The suspected case was reported on Oct. 10 by the Cook County Department of Public Health and confirmed the next day by IDPH. The case involved an unvaccinated person with exposure internationally, according to IDPH.

“The case’s rash onset was identified as Oct. 9; therefore, the infectious period would be between Oct. 5 through Oct. 13,” IDPH said in a statement. “Prior to this case, the last measles case in Illinois was identified in 2019.”

The department noted that most people are routinely vaccinated in childhood and are not at high risk. Those who have not been vaccinated and think they were exposed should check with their doctor about vaccination.

“This first reported case of measles in Illinois since 2019 is a reminder that this disease can be prevented with up-to-date vaccination,” said IDPH Director Dr. Sameer Vohra in a statement. “Two doses of measles vaccine are 97% effective in preventing measles. However, as we saw this week, it still can affect those who are unvaccinated. I urge everyone to make sure they and their family members are up-to-date on measles/mumps/rubella (MMR) vaccine and all other age-appropriate immunizations.”

Symptoms of measles, according to IDPH, include rash, high fever, cough, runny nose and red, watery eyes and can take seven to 21 days to show up. Anyone who develops symptoms of measles should call or email their doctor before going to a doctor’s office or hospital to prevent spread.

“This is a good reminder to everyone to talk to their healthcare providers to make sure they and their loved ones are up to date on their vaccinations,” said CCDPH Chief Operating Officer Dr. LaMar Hasbrouck in a statement. “According to the CDC, one dose of MMR vaccine is 93% effective against measles and two doses are 97% percent effective, if exposed.”

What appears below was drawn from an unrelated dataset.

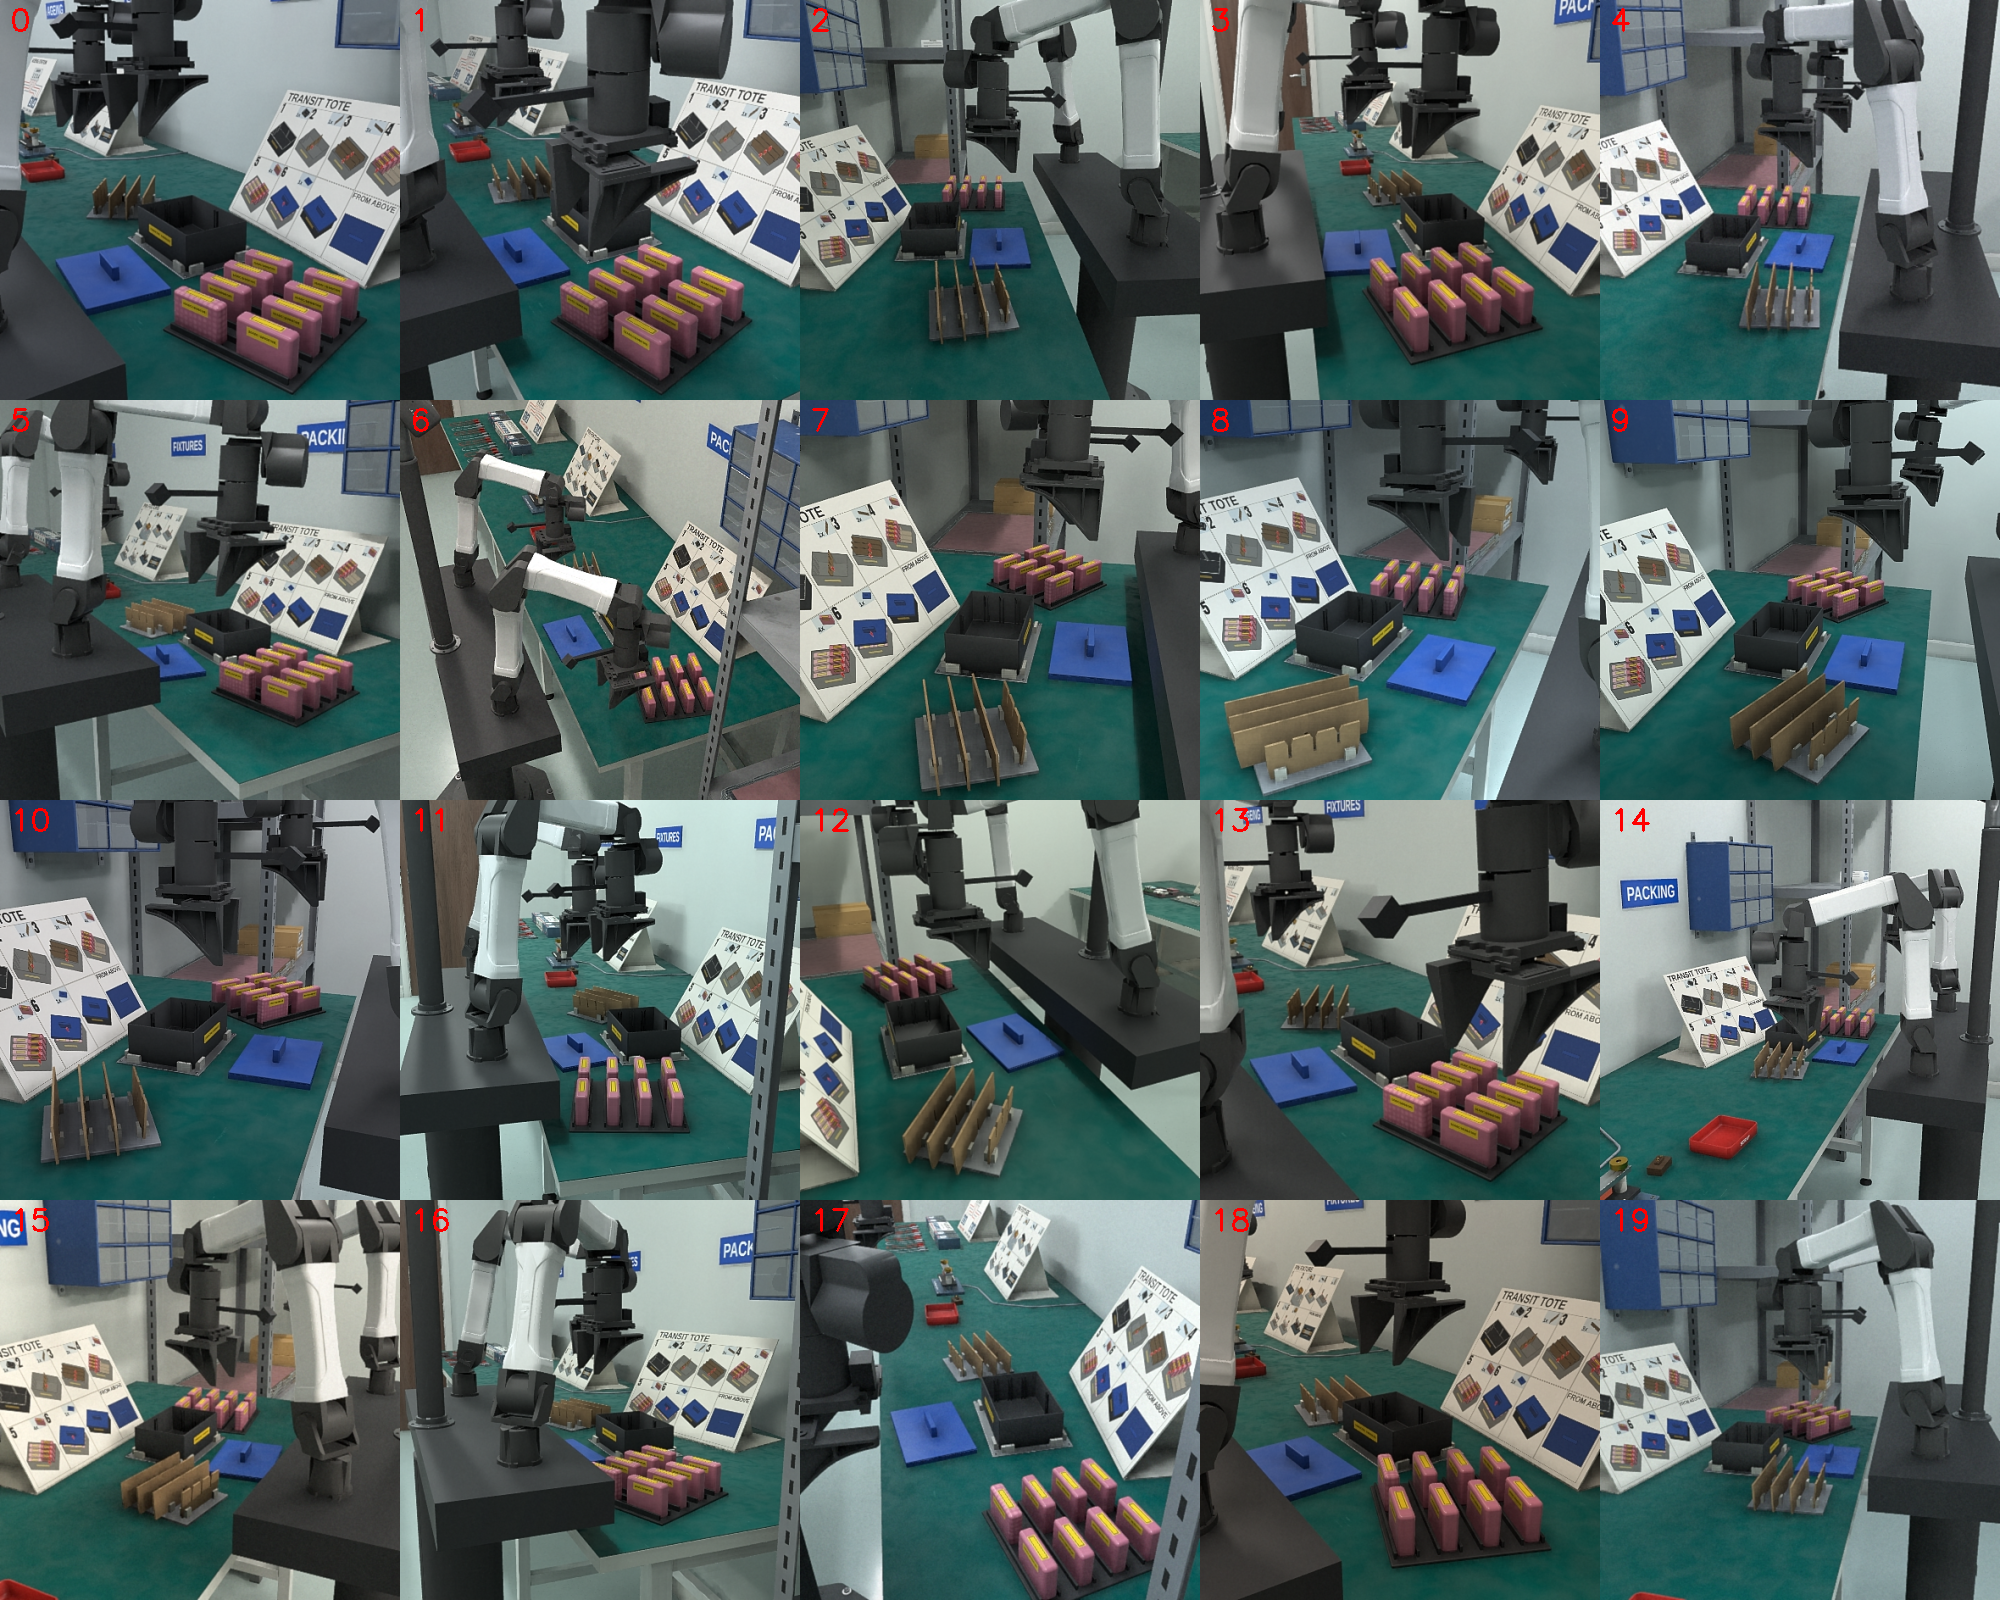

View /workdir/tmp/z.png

IDPH noted measles can “cause serious complications such as pneumonia and encephalitis (swelling of the brain). Measles is easily spread through the air when someone coughs or sneezes. People can also get sick when they come in contact with mucus or saliva from an infected person.”

More information about measles can be found on the Illinois Department of Public Health’s webpage on measles or the CDC’s measles site.